Быстрой рысью проехали они вниз по Фридрихштрассе к площади, а потом к Галльским воротам, покуда песчаная дорога, подымающаяся на Крейцберг, не заставила их ехать медленнее. Шах считал себя обязанным извиняться за плохую дорогу, но Виктуар - с переднего сиденья ей было удобно вполоборота перебрасываться с ним словами,- истинное дитя города, восторгаясь всем, что открывалось ее взору по обе стороны дороги, не уставала расспрашивать о том о сем Шаха, что положило конец его беспокойству. Всего больше ее забавляли расставленные в огородах и среди ягодников чучела, изображающие старух в соломенных шляпках или в папильотках, развевавшихся на ветру.

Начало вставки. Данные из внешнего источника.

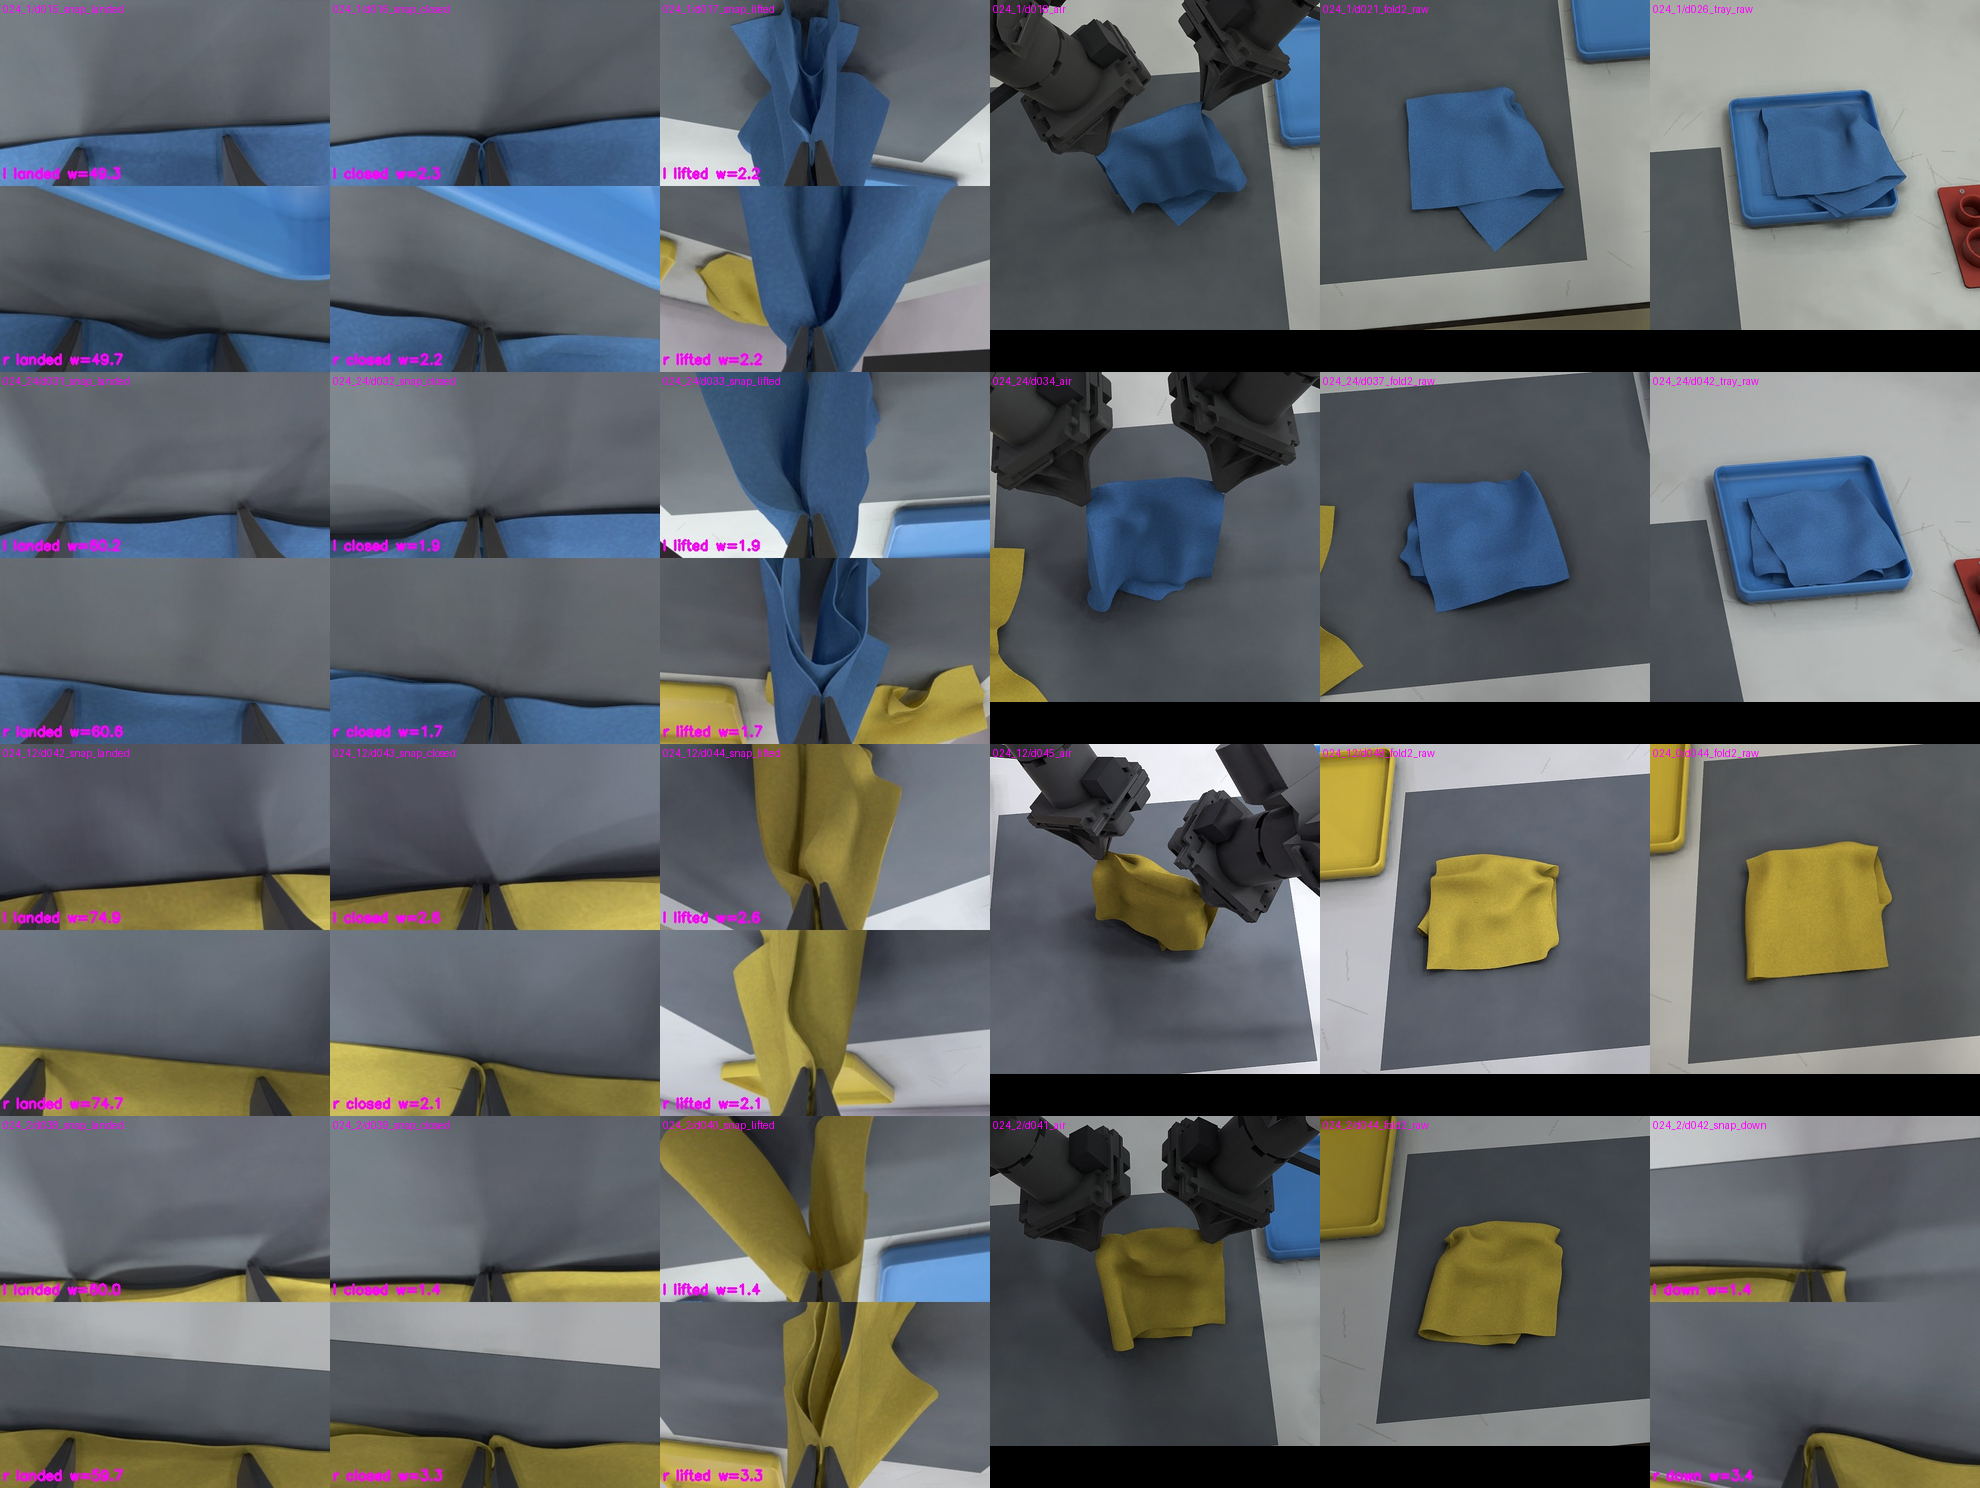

Лошади наконец одолели подъем и по убитой глинистой дороге, обсаженной тополями, быстрее побежали к Темпельгофу. У дороги ребятишки запускали змеев, в небе носились ласточки, а на горизонте блестели деревенские колоколенки.

Тетушка Маргарита, на ветру непрерывно оправлявшая воротник своего манто, тем не менее взяла на себя роль проводника, продолжая повергать в удивление обеих дам,- уже не только путаницей с именами, но и постоянными открытиями несуществующего сходства.

- Смотри, милочка Виктуар, на вильмерсдорфскую колокольню! До чего же она похожа на нашу в Доротеенштадте!

Виктуар молчала.

- Я не шпиль имею в виду, Виктуар, милочка, нет, только corps de logis.[13]

Дамы были испуганы. Но все случилось как обычно случается: то, что повергает в смущение близких, сторонние либо вовсе не замечают, либо воспринимают с полнейшим равнодушием. Шах же слишком долго вращался в обществе старых принцесс и придворных дам, чтобы удивляться глупости или необразованности. Улыбнувшись, он подхватил слова «церковь в Доротеенштадте», оброненные тетушкой, чтобы спросить госпожу фон Карайон, видела ли она в этой церкви барельеф, по приказу покойного короля высеченный на гробнице его сына, графа фон дер Марка.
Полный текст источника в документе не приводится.